On the second day the grownups returned. A team of former criminal justice officials argued that few in their profession would consider taking Clinton to court for lying about sex, and none would win a conviction. By the time the White House aides finally let America meet the President's counsel, the reclusive Charles Ruff, they were making concessions they had refused to make for months. Ruff walked right up to the line of admitting that Clinton lied, stopping just short of the red zone. Clinton's testimony in the Jones case, said Ruff, was misleading. "Reasonable people, and you maybe have reached that conclusion, could determine that he crossed over that line and that what for him was truthful but misleading or nonresponsive and misleading or evasive was, in fact, false. But in his mind--and that is the heart and soul of perjury--he thought and he believed that what he was doing was being evasive but truthful."
Then Ruff made his plea: "Let each member assume that Ms. Lewinsky's version of the events is correct, and then ask, 'Am I prepared to impeach the President because after having admitted having engaged in egregiously wrongful conduct, he falsely described the particulars of that conduct?'" It was a lawyer's last stand, a final appeal to save a client from the congressional equivalent of indictment. In effect, Ruff was saying, "You know he lied and we know he lied.

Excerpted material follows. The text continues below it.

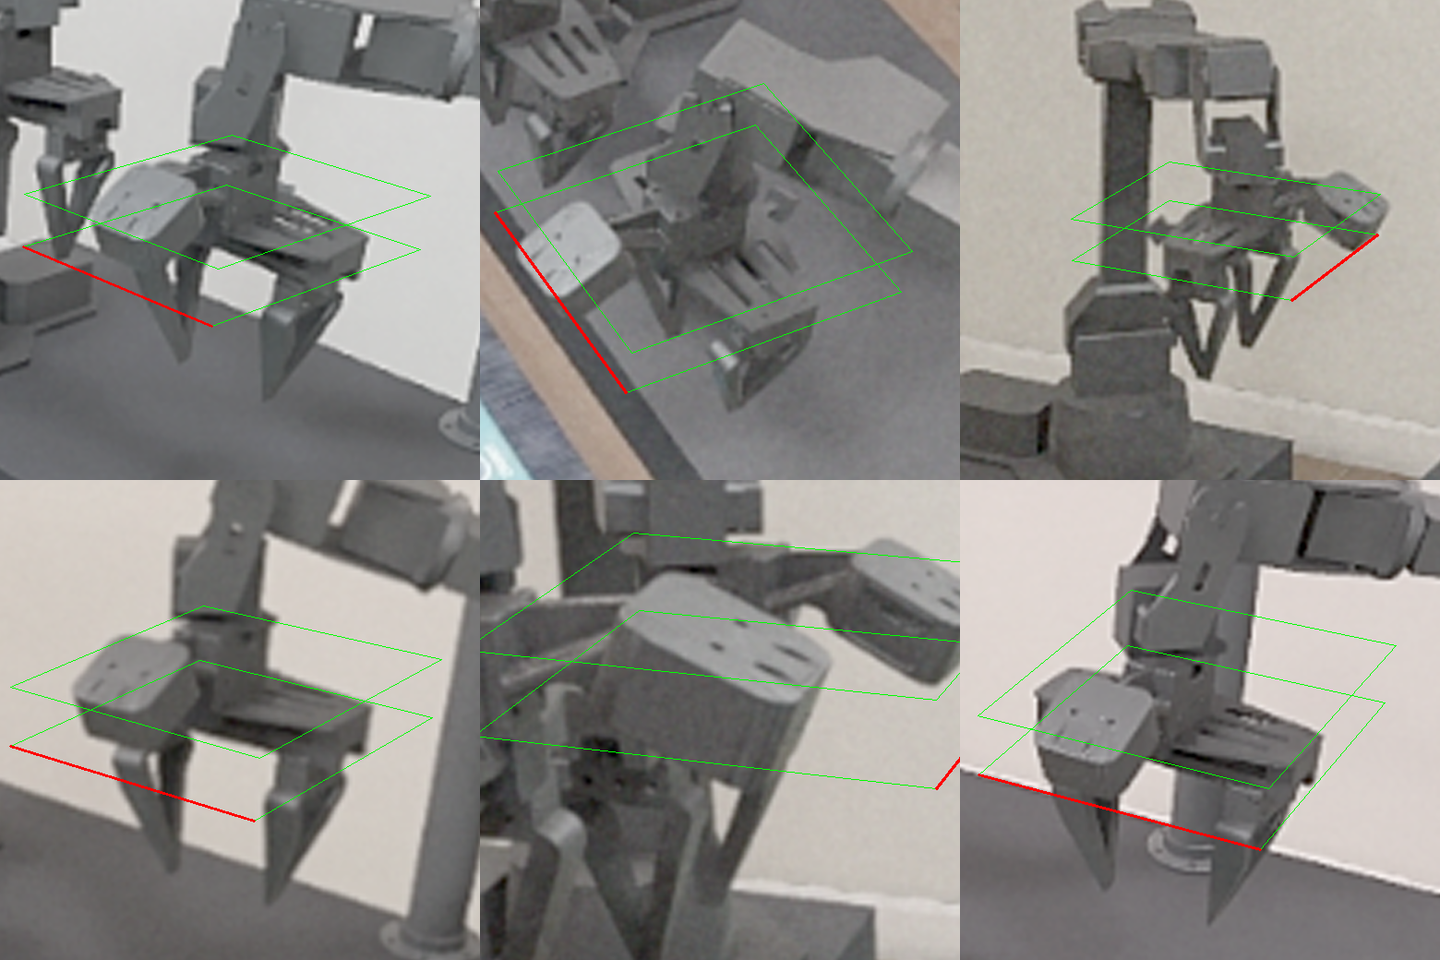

The only disagreement is what we ought to do about it."
If the defense was arguing that Bill Clinton should not be held to a higher standard than any other criminal defendant, the Republicans were arguing that a President must be. If the nation's chief law-enforcement officer can get away with lying under oath, whatever the subject, then the rule of law collapses, and everyone else walks. "We've got to do it for the children," Representative Steve Chabot of Ohio said later.